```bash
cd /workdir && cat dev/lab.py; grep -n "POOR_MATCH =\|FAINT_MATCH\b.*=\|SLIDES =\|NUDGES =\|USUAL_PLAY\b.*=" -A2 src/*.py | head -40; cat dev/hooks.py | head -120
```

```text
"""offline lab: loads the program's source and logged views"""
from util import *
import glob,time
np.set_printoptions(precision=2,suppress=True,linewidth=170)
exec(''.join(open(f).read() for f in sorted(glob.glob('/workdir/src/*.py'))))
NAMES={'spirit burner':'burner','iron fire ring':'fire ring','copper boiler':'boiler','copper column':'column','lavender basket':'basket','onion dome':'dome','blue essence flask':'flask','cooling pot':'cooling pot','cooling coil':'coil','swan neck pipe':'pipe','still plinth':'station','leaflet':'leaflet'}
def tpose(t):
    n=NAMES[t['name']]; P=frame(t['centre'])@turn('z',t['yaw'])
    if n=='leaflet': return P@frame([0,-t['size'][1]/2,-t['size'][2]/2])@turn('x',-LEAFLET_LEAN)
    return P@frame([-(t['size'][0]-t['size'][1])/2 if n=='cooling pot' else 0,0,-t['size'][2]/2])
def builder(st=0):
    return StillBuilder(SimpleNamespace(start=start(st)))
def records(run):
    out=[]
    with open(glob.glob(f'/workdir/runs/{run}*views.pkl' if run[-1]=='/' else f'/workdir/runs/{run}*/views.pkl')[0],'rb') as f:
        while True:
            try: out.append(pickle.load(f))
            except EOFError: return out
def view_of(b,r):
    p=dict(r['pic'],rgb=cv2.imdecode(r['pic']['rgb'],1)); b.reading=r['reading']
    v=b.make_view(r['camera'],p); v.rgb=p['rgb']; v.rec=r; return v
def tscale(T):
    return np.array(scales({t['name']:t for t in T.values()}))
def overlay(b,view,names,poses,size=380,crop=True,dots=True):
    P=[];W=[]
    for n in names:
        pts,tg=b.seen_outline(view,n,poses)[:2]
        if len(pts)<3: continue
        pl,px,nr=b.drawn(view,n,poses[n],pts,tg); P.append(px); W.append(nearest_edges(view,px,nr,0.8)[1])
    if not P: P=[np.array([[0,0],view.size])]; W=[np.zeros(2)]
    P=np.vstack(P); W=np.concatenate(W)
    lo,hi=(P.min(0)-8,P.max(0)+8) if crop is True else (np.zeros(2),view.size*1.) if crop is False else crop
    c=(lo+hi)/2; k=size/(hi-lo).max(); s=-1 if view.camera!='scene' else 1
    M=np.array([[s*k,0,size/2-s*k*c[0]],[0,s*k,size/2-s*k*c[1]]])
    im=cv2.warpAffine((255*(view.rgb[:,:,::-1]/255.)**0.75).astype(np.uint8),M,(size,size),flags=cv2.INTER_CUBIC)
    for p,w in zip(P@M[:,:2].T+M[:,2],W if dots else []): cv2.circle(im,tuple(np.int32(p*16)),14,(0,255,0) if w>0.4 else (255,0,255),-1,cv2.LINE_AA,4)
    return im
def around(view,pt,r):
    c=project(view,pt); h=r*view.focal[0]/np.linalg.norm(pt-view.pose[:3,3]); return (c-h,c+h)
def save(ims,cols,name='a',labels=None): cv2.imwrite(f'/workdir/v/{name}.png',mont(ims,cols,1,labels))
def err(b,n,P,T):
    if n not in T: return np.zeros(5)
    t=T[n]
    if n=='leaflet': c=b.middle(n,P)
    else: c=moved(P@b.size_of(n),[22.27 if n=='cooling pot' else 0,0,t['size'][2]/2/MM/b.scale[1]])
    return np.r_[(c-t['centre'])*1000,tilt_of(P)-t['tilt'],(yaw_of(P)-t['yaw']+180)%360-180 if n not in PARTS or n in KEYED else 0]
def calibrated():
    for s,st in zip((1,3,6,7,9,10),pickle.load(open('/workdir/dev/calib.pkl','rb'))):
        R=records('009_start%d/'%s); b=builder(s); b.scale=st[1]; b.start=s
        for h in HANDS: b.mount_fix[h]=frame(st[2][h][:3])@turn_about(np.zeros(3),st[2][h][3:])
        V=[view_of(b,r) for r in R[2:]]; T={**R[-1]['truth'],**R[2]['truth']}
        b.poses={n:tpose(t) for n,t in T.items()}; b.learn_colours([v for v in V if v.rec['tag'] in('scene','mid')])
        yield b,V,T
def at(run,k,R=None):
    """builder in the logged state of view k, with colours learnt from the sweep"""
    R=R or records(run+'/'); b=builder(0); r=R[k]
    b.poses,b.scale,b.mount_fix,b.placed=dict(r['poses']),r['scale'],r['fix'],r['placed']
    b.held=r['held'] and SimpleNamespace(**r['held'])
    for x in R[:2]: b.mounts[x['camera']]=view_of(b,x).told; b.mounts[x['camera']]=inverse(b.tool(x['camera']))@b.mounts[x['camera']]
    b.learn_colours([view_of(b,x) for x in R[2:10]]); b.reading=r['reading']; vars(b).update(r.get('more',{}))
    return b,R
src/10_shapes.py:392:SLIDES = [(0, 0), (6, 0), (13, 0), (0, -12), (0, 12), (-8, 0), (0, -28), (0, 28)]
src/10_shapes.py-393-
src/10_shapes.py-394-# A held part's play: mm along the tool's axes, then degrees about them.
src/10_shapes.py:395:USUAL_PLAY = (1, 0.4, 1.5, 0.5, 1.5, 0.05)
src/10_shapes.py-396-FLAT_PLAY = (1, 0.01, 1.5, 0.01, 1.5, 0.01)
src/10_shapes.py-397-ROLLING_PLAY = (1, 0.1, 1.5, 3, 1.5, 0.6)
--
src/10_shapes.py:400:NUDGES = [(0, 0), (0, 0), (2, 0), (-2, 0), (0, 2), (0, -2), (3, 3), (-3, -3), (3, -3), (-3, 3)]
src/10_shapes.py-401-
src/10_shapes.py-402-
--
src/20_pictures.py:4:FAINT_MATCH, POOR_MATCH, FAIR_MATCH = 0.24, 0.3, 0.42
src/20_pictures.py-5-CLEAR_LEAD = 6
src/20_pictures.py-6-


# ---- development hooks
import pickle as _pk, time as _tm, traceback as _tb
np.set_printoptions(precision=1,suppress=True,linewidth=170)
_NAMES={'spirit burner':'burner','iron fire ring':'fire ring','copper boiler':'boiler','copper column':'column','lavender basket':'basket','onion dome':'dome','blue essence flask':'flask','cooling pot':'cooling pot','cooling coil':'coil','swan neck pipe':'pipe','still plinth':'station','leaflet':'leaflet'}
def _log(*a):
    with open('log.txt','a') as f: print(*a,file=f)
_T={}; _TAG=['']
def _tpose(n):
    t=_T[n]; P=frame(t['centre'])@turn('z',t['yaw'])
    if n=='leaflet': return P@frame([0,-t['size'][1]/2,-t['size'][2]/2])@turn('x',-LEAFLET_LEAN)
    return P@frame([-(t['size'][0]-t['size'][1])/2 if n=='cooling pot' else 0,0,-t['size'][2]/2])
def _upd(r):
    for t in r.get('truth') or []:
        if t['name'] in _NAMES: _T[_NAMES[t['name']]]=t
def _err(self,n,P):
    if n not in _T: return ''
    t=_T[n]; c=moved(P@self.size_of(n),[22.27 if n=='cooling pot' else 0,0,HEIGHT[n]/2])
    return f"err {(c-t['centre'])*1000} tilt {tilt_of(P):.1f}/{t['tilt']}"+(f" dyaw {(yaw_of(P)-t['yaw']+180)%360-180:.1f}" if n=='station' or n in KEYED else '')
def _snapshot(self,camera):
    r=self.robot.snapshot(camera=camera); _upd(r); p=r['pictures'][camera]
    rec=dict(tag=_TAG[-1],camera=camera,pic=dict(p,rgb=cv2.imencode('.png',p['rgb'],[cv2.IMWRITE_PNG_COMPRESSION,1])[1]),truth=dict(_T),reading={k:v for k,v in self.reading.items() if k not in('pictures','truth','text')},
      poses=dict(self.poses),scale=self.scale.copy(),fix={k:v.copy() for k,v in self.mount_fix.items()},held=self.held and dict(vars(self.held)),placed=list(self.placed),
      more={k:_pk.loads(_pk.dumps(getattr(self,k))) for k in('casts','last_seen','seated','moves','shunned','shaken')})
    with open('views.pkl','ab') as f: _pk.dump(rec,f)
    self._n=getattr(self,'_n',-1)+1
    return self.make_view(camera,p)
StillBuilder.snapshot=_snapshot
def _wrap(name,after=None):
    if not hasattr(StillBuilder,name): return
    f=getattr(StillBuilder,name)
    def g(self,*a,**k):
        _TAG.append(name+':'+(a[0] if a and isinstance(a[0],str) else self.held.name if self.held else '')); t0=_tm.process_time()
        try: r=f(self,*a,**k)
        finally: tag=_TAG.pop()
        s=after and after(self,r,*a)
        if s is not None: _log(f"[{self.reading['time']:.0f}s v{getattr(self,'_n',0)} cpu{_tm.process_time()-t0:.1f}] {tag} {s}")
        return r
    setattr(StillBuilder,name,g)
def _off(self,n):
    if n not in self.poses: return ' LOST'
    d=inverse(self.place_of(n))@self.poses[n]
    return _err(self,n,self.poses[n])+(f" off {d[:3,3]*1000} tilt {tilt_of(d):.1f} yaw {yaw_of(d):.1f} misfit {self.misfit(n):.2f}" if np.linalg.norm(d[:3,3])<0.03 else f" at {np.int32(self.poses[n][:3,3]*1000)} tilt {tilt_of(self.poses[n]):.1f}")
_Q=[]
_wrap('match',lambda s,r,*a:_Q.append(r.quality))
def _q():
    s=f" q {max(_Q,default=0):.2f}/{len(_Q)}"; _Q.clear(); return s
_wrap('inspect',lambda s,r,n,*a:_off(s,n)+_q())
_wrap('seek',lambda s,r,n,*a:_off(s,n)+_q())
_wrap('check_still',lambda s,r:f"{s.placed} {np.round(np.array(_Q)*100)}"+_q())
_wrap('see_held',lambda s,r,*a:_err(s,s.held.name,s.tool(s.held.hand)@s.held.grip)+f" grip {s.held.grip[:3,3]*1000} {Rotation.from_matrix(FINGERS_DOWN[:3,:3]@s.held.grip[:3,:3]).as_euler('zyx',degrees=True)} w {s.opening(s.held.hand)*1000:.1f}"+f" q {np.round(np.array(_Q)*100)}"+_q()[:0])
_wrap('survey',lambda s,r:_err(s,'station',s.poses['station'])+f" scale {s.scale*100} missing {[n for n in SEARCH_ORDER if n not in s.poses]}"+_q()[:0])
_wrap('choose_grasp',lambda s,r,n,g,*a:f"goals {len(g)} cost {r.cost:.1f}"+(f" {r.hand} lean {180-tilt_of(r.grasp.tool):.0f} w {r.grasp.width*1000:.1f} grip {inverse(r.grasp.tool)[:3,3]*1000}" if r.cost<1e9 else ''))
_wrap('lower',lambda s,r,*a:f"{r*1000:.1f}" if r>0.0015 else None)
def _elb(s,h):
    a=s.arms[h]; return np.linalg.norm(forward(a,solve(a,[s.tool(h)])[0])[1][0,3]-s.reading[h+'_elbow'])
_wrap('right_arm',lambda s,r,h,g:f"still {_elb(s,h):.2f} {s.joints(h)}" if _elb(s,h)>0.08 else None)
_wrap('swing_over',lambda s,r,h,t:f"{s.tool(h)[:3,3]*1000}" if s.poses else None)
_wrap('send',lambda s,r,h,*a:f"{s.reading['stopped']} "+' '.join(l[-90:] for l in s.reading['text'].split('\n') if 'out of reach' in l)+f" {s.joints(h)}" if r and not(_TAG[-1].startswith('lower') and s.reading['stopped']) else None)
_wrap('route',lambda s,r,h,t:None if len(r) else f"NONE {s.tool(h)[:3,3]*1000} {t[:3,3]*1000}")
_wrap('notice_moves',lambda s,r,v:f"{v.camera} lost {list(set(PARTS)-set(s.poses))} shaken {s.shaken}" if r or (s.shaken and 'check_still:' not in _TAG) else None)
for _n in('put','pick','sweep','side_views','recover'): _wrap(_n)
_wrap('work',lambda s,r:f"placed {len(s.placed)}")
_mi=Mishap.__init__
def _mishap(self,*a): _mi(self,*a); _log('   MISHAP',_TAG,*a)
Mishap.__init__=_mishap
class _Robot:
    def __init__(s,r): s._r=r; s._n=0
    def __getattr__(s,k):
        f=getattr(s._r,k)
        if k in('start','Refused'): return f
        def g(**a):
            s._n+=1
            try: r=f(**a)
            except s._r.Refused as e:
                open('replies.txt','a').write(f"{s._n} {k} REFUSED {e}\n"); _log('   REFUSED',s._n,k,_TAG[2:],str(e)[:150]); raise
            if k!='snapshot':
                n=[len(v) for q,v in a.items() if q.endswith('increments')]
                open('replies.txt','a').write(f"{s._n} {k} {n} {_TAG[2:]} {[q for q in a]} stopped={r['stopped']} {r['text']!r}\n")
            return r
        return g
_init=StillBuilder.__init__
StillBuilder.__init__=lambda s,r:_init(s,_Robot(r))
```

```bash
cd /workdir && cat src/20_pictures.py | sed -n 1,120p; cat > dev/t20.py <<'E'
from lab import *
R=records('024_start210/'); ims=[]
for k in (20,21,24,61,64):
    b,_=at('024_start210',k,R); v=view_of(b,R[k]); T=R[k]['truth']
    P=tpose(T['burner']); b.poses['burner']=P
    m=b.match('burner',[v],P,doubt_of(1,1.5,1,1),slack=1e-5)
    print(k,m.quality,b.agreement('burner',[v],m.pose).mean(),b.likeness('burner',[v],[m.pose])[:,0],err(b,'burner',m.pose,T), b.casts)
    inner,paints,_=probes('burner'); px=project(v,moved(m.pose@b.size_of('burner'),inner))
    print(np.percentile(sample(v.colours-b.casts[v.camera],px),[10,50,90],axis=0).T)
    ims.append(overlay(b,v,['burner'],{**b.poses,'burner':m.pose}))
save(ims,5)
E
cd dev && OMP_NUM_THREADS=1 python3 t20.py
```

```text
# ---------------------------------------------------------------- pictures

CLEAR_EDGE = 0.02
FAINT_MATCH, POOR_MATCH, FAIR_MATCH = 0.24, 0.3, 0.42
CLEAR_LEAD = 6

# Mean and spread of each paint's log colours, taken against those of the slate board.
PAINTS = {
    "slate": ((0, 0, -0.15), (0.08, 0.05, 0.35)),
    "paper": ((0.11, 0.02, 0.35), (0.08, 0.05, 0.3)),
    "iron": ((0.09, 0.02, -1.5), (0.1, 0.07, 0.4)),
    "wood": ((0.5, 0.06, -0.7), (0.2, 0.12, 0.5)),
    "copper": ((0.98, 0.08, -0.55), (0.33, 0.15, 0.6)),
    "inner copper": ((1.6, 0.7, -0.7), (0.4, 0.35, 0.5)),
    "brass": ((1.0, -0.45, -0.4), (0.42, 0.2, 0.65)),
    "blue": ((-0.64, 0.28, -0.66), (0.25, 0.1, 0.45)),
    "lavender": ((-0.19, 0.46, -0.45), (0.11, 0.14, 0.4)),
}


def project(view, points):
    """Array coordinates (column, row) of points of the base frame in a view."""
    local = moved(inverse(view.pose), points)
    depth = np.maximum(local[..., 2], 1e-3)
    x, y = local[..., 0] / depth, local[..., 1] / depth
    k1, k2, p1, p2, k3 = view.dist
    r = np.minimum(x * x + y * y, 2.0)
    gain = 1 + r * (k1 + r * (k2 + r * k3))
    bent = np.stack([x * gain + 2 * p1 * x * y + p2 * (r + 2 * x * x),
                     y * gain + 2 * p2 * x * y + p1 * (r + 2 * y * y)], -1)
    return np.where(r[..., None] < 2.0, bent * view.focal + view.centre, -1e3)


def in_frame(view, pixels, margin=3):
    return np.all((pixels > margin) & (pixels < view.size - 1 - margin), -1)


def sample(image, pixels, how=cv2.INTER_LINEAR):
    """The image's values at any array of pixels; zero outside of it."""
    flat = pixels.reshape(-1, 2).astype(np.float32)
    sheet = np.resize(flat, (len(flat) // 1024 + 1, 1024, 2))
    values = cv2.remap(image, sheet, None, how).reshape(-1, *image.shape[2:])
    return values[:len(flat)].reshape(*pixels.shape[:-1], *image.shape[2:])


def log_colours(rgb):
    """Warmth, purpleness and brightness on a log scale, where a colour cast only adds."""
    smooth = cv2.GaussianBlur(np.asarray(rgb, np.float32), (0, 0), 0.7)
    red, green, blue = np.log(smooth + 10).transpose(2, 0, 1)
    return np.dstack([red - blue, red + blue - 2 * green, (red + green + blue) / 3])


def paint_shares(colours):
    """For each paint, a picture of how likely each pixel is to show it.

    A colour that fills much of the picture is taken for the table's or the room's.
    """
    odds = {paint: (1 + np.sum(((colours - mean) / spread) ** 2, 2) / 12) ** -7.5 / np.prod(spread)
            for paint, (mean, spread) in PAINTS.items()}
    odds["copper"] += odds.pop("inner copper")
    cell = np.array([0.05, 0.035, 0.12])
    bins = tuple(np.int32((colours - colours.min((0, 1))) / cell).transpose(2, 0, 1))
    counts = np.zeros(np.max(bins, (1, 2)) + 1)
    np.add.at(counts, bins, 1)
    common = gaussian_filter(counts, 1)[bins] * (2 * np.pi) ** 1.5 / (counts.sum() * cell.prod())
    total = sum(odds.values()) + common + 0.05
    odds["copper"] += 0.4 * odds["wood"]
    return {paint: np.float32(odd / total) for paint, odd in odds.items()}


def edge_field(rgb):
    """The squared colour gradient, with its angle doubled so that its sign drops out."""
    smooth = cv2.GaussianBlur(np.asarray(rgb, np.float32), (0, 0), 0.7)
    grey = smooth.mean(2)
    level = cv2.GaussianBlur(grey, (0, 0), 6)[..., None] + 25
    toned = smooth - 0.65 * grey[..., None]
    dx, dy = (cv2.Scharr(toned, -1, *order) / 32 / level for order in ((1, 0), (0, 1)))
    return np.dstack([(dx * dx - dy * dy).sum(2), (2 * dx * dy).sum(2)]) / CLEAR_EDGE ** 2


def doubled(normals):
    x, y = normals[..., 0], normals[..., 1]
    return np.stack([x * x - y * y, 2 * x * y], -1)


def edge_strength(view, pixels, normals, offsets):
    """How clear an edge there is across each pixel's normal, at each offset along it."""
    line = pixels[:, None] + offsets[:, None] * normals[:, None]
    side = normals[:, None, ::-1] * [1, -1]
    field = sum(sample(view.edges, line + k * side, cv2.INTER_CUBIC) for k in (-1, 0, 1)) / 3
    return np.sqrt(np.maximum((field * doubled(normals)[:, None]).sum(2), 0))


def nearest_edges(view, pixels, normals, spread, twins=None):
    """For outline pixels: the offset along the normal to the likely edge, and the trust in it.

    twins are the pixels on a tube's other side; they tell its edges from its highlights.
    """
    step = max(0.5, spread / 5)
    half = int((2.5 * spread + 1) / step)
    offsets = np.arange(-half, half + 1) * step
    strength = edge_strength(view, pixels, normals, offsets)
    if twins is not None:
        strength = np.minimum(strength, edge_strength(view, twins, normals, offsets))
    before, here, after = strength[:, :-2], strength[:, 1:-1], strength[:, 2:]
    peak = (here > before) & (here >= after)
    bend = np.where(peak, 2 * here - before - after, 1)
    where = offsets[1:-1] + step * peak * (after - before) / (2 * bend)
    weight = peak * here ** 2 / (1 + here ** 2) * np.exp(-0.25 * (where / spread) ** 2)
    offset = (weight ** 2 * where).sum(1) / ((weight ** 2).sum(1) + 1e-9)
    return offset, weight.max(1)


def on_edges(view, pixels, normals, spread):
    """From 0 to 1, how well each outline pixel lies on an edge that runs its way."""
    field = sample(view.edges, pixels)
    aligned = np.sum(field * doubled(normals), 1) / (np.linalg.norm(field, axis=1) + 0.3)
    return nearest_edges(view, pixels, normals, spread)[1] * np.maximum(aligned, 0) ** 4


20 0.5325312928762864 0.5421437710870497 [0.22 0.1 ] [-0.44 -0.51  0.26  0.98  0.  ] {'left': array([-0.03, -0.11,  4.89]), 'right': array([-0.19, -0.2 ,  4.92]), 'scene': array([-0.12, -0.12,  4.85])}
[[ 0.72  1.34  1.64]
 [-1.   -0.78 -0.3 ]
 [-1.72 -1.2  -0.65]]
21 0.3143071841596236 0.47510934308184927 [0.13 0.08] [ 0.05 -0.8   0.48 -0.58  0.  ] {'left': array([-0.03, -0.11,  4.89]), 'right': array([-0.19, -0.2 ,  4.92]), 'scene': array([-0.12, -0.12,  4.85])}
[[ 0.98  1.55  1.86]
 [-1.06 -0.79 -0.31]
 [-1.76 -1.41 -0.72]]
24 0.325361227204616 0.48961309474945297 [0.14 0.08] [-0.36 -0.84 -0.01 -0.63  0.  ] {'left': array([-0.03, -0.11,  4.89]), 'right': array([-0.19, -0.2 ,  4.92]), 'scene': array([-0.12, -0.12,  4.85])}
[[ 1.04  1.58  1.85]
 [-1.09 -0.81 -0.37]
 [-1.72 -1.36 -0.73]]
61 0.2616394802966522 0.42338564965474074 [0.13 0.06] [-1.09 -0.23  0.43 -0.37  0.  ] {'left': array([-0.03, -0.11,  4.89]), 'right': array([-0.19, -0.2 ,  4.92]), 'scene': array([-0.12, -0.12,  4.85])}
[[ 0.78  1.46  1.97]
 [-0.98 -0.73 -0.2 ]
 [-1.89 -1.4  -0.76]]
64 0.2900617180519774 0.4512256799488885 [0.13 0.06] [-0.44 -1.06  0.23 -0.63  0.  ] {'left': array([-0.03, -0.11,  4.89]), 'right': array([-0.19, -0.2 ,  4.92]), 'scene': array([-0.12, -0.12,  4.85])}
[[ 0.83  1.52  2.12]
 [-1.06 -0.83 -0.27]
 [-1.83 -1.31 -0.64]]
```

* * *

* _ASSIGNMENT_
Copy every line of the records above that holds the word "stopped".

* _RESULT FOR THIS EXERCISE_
_wrap('send',lambda s,r,h,*a:f"{s.reading['stopped']} "+' '.join(l[-90:] for l in s.reading['text'].split('\n') if 'out of reach' in l)+f" {s.joints(h)}" if r and not(_TAG[-1].startswith('lower') and s.reading['stopped']) else None)
                open('replies.txt','a').write(f"{s._n} {k} {n} {_TAG[2:]} {[q for q in a]} stopped={r['stopped']} {r['text']!r}\n")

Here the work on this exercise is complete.